Anti‐Coronavirus Activity of Certain Herbacetin Derivatives, A Theoretical Study

Abstract

AbstractFlavonoids are natural products commonly found in the human diet with anti‐viral activity. The electrochemical activity of flavonoids is effective in their inhibitory properties. Herbacetin is an anti‐coronavirus drug from the flavonoid family. To understand structure‐electrochemical activity relations, ab initio calculations on some selected herbacetin derivatives were carried out using Gaussian 09 in B3LYP/6‐311G*. The effect of the position and type of the various substituents in the ring A of the flavone backbone are considered. The oxygen charge density of the hydroxyl group on C8 (O8) in the considered herbacetins was compared using nuclear quadrupole coupling constants (NQCC) calculations. Results showed that the presence of the amino group in the ortho position of O8 has the most significant effect on increasing the charge density of the O8 atom (O8‐NQCC=9.23 MHz).
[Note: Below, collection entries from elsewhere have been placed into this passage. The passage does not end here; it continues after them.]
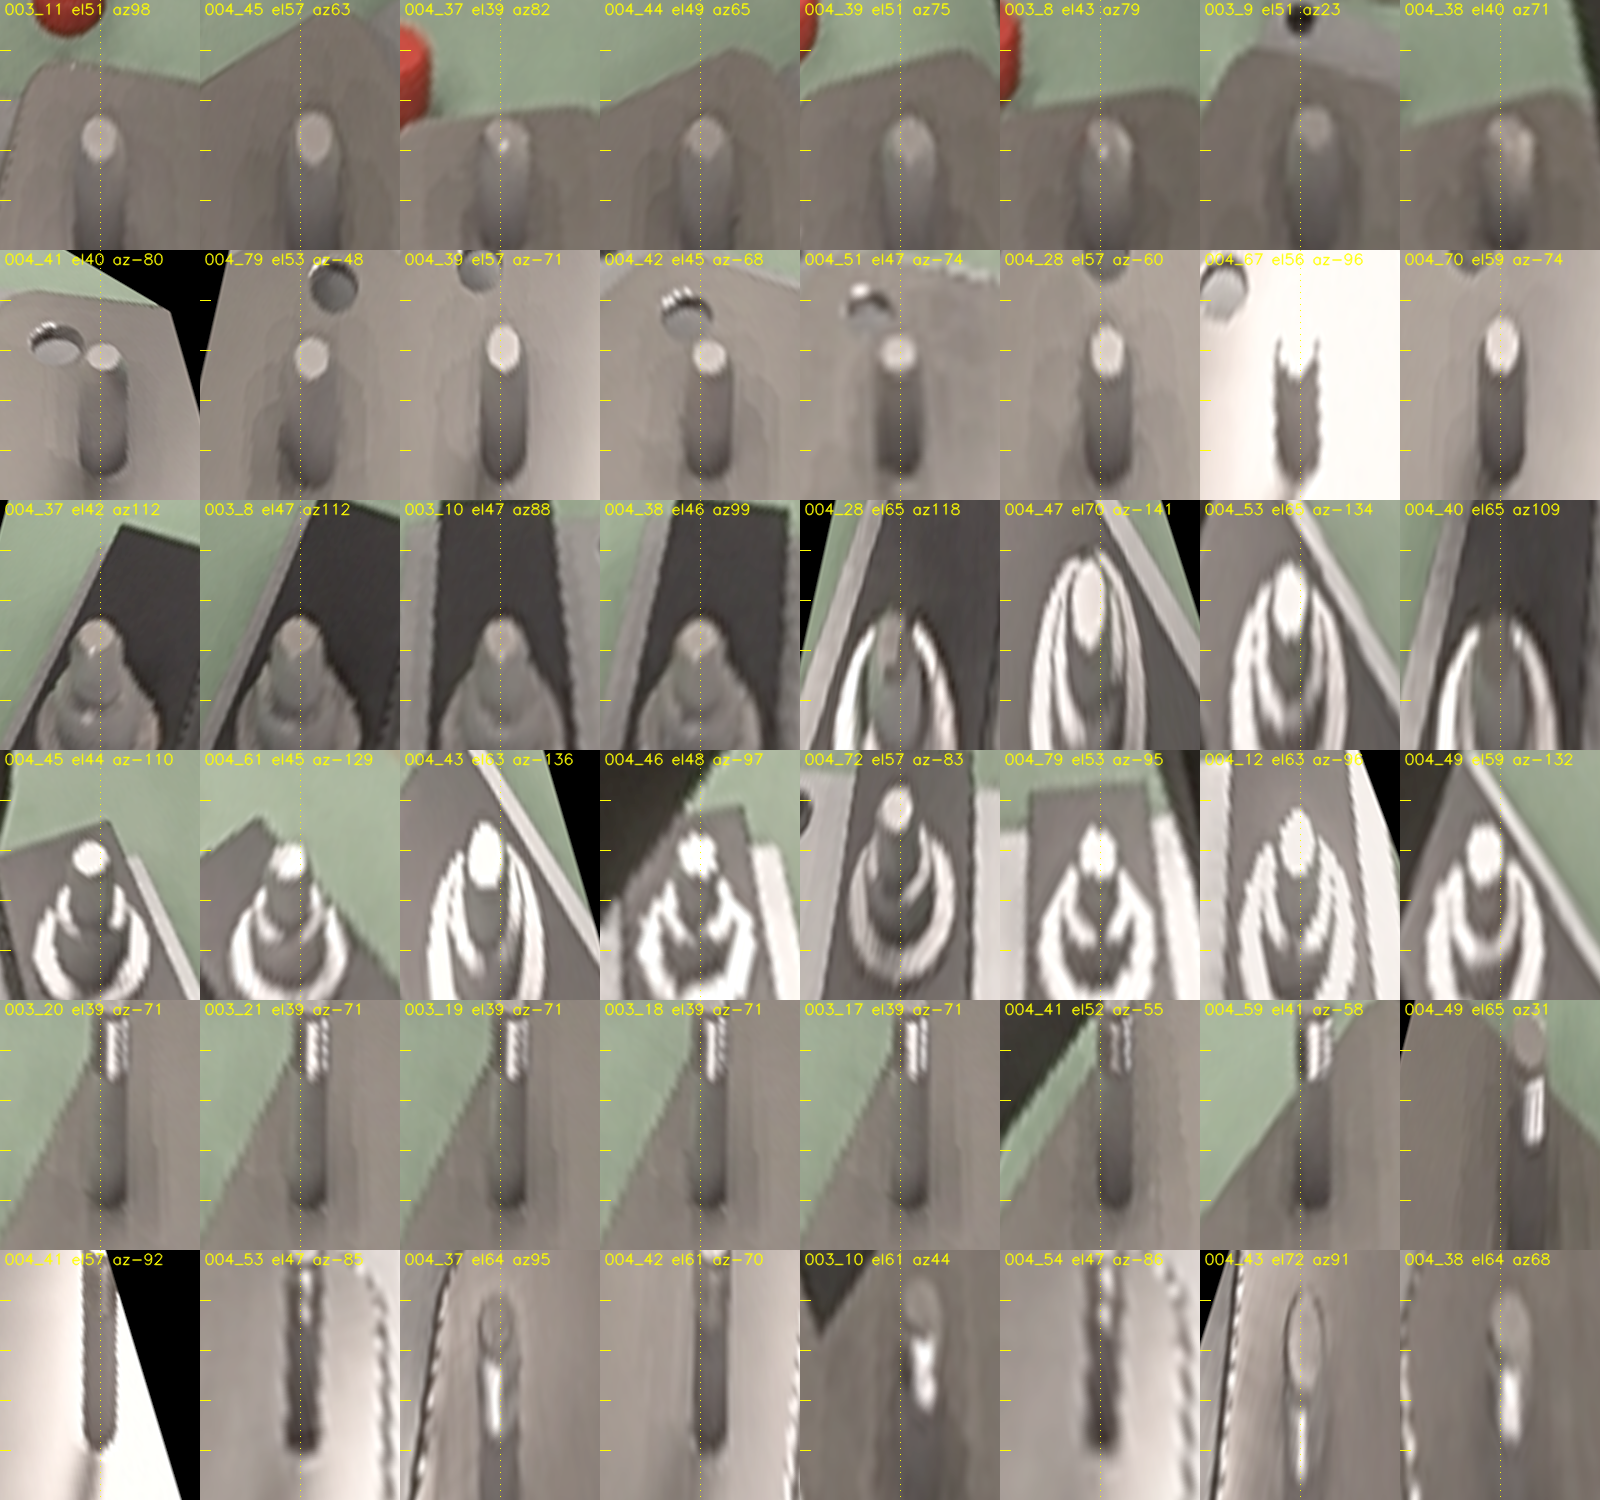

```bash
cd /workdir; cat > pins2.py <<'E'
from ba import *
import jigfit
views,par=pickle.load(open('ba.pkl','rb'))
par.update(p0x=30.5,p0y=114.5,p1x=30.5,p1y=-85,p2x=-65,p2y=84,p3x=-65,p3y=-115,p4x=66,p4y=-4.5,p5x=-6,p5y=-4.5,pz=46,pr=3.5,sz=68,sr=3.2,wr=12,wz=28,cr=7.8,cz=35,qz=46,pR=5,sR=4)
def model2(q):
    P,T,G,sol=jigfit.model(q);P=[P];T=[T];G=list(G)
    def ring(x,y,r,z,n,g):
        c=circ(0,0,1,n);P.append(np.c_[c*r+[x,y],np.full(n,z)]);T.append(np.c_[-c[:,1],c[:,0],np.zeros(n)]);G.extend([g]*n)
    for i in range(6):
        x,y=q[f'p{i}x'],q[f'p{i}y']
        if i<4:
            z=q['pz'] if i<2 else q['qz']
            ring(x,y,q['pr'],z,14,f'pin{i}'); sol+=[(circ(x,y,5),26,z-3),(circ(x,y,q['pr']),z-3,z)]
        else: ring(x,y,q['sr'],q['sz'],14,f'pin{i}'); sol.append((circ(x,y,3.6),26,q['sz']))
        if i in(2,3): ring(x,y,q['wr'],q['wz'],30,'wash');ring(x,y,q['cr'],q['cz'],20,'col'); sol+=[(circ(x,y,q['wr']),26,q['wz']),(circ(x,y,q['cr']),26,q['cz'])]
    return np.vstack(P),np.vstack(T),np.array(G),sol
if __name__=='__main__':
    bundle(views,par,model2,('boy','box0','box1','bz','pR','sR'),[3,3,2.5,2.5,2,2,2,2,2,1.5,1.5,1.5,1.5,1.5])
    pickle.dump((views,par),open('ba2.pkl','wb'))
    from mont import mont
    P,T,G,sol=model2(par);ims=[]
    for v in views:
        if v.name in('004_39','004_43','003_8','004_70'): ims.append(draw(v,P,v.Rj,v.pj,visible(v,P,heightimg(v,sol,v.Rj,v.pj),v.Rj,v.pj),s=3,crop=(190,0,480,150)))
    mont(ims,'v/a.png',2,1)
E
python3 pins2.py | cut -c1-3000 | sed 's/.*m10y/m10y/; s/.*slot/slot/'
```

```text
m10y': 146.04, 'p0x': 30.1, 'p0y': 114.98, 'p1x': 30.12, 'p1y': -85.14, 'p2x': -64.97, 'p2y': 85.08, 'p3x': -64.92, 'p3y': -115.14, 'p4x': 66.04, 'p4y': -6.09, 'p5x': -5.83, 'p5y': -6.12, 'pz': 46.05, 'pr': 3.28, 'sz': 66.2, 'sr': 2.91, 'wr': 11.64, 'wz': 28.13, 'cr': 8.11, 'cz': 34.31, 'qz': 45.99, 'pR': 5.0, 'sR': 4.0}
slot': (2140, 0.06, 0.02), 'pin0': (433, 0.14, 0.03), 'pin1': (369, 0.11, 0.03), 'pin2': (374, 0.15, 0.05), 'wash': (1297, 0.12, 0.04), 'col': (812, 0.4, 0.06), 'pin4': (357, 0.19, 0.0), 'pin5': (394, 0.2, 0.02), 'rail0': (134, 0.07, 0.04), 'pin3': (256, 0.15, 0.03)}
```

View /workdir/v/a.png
Based on the proposed mechanism of these drugs, ortho‐amino herbacetin is expected to show a significant anti‐coronavirus effect. Comparison of calculated O8‐NQCCs of tangeretin and nobiletin with herbacetin shows that with the replacement of OH with OCH3, the charge density of oxygen atoms decreases (about 2 MHz). Therefore tangeretin and nobiletin have a lower drug effect than herbacetin. Natural bond orbital (NBO) results are in agreement with calculated NQCCs.